So at this point, I’m like … either their UI people are ridiculously bad at their jobs, or OverDrive doesn’t want users actually using this feature, very possibly because it doesn’t actually work.
What, I wondered, did librarians think of this change to the book recommendation feature? I asked on Mastodon and got a few to weigh in.
None of them were in favor of the switch. One, Alex, called
it “categorically worse, to the point that it's not actually useful …
I’d rather have us switch completely to our still pretty bad
purchase/ILL [Inter-Library Loan] workflow than use this new system.”

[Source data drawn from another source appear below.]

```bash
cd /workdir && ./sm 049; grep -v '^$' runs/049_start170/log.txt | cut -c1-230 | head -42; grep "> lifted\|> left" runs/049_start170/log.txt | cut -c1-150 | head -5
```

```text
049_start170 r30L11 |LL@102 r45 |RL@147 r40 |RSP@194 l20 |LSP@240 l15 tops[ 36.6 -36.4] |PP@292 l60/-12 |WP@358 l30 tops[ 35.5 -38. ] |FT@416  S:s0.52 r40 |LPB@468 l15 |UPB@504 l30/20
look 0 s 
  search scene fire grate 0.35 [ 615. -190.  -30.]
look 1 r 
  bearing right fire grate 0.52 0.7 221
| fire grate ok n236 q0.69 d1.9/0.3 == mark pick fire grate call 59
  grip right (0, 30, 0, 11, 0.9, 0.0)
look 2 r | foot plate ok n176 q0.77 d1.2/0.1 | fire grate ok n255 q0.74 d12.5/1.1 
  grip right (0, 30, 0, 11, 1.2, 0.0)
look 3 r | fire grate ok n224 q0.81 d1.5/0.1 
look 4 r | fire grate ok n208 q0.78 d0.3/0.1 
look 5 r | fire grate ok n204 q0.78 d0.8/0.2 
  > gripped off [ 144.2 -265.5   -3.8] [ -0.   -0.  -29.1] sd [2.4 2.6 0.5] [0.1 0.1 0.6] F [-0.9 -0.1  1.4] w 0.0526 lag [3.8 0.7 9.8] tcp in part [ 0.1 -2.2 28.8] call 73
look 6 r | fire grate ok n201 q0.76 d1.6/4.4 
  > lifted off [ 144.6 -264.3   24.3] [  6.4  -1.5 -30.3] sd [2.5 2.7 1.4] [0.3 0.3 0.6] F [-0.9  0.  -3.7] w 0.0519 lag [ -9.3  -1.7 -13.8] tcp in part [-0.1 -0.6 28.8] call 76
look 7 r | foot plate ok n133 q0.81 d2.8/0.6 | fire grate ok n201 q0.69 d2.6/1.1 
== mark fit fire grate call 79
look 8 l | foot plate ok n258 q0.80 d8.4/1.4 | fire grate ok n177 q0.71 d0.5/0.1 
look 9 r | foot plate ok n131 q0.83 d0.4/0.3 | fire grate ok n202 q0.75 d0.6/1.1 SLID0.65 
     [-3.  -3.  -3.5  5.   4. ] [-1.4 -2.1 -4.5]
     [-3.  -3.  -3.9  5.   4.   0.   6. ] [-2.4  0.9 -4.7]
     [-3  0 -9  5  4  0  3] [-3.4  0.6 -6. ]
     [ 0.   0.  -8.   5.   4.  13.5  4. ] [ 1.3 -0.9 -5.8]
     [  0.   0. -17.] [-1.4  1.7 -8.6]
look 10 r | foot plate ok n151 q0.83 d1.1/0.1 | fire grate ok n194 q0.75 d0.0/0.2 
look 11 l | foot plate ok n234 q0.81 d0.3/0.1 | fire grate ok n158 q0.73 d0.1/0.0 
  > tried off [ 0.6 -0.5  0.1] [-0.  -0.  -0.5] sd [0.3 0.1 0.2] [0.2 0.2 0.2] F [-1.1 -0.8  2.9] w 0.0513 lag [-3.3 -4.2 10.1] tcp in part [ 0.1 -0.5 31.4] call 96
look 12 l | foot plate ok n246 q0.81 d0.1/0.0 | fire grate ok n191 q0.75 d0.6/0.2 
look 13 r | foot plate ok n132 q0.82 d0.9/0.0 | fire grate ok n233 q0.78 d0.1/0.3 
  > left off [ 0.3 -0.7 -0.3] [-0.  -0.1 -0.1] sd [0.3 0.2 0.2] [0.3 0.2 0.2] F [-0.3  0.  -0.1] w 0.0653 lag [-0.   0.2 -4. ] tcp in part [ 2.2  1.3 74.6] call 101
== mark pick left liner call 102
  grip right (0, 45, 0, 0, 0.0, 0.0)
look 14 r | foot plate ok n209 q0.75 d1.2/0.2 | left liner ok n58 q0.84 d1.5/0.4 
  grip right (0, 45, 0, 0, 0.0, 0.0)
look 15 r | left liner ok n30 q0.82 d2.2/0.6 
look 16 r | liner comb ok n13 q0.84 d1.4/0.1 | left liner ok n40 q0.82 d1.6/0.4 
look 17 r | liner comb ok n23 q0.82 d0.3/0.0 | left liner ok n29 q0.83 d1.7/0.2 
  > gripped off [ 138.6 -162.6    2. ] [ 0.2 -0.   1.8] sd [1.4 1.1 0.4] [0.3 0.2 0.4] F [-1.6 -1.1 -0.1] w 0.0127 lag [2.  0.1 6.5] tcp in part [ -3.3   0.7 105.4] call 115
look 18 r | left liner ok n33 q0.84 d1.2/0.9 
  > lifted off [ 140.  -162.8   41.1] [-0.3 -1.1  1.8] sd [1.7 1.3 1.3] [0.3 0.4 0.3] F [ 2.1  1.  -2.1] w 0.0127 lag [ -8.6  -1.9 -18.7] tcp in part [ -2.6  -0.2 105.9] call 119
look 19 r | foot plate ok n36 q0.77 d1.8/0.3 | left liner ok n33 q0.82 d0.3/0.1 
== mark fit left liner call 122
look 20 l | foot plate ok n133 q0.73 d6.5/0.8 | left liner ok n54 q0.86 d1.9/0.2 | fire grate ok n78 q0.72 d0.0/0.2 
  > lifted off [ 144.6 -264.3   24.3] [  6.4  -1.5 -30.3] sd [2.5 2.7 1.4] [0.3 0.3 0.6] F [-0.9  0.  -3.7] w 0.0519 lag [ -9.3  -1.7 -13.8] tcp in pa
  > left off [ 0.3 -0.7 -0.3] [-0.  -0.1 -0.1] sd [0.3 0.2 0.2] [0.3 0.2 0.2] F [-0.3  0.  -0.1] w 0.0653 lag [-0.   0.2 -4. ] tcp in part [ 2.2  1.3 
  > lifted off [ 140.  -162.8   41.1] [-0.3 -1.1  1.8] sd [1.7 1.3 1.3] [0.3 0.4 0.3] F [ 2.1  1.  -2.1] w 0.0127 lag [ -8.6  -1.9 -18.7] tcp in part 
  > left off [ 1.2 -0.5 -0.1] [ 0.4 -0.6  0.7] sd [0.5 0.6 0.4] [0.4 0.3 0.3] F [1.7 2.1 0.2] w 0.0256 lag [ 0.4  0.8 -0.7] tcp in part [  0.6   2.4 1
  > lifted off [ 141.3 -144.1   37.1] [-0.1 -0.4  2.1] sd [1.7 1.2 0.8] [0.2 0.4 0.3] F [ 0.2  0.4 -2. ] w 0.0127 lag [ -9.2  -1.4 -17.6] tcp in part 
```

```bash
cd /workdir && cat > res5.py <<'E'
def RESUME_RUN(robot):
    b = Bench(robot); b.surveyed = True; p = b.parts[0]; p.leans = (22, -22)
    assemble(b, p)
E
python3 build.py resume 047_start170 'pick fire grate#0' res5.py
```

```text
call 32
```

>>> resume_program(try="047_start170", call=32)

“From the library side, this change is a real downgrade,” responded
Anne, a public librarian in Michigan. She added that the old system,
which connected the recommendations to individual users, allowed
libraries to factor in the number of other requests that same user had
made. “Balancing those requests was an important part of the selection
process,” she said, but the aggregated dump from the “Notify Me”
recommendations hides that information.
I also learned that for libraries in a resource-sharing ‘consortium’
— which seems to be most small and mid-sized public libraries, as well
as some large ones — the new system is functionally useless. It’s no
longer clear which titles were requested by their own patrons, as
opposed to the patrons of another library in the same consortium.
In
order to get that information — which until May was freely available —
each library now has to pay a separate fee for an “Advantage” account.
And if they then purchase a book and want to share it with their
consortium members, as before? Well, that requires an “Advantage Plus”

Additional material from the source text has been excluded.